Eran circa le tre e mezzo quando decidemmo che starsene alzati era inutile:
meglio riposare un poco in attesa dell’alba. Così Abu Kalid e Abu Abed e Moroldo
si trasferirono accanto dov’erano tutti accampati, a me invece fu preparato un
giaciglio nella stanza in cui mi trovavo. Con premura quasi materna un fidayn
sistemò due coperte per terra, una come tappeto e una per rinvoltarmi, poi aggiustò
alcuni cenci a mo’ di guanciale, abbassò la fiammella del lume a petrolio e chiuse la
porta sussurrando: «Laileh Sa’eedi.
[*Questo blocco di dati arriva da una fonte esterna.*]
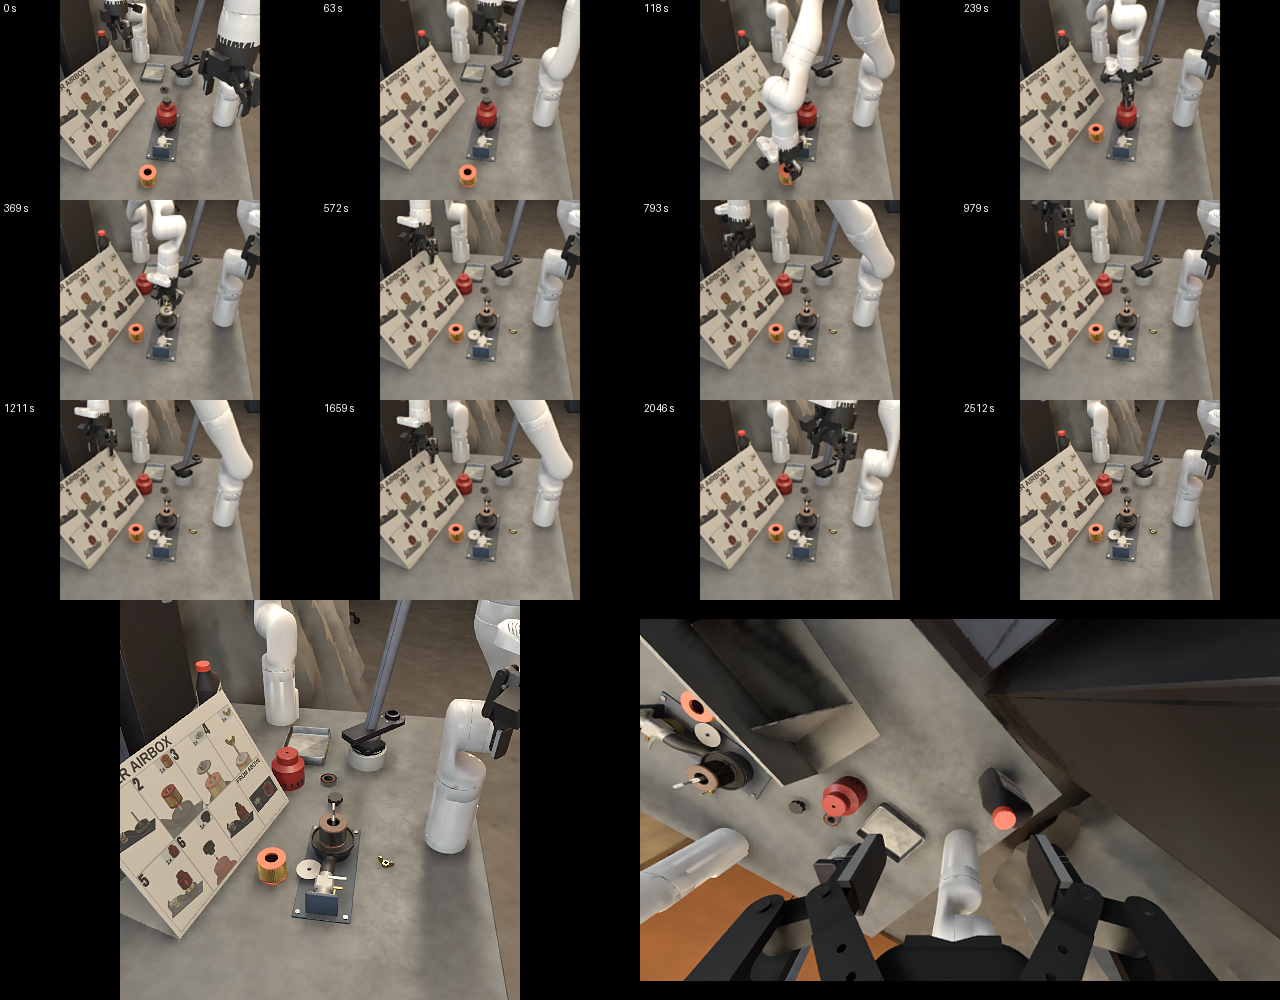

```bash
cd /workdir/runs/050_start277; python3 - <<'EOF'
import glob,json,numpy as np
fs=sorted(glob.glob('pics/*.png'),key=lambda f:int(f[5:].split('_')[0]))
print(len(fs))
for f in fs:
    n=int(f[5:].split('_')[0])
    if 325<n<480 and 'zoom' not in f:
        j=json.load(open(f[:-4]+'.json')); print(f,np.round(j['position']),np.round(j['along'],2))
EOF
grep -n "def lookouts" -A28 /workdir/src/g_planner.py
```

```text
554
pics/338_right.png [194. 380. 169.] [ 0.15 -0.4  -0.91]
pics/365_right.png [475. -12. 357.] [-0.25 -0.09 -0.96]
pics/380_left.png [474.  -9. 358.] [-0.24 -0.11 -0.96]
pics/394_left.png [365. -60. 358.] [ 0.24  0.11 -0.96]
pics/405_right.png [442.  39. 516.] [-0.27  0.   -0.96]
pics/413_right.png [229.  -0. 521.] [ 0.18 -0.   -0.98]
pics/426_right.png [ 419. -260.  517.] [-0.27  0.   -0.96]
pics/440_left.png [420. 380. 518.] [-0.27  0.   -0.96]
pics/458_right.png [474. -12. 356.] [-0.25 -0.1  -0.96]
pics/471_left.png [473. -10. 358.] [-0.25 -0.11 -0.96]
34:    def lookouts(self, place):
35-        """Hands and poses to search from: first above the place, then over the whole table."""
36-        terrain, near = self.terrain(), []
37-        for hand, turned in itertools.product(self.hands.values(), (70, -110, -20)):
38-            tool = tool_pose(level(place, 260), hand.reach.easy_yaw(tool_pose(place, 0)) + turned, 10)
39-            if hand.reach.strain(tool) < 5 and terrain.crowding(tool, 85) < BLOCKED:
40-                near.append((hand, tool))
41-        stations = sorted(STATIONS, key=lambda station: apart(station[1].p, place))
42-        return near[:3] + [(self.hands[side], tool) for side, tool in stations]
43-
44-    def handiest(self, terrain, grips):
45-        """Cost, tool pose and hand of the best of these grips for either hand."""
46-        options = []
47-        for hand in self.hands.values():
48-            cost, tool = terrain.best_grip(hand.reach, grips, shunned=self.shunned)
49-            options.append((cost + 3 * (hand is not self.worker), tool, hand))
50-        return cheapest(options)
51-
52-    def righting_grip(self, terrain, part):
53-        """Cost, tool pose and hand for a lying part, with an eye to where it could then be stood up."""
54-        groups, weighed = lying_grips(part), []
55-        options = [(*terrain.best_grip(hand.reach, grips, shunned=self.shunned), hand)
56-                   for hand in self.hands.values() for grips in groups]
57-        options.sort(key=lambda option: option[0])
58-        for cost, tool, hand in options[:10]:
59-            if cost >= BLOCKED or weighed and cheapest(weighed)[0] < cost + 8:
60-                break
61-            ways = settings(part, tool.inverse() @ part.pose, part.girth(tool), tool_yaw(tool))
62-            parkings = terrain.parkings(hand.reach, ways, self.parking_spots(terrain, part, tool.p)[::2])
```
Buonanotte». Ma chi avrebbe potuto dormire.
Cercai di impiegare il tempo annotando le frasi di Abu Kalid, studiando la carta
geografica, le cancellature sulla lavagna, infine approdai alla libreria che conteneva
cinquantasette volumi, la maggior parte in arabo ma alcuni in inglese: la vita di Ho
Chi Minh, il Diario di Che Guevara, un saggio di Giap, i Pensieri di Mao Tse-tung.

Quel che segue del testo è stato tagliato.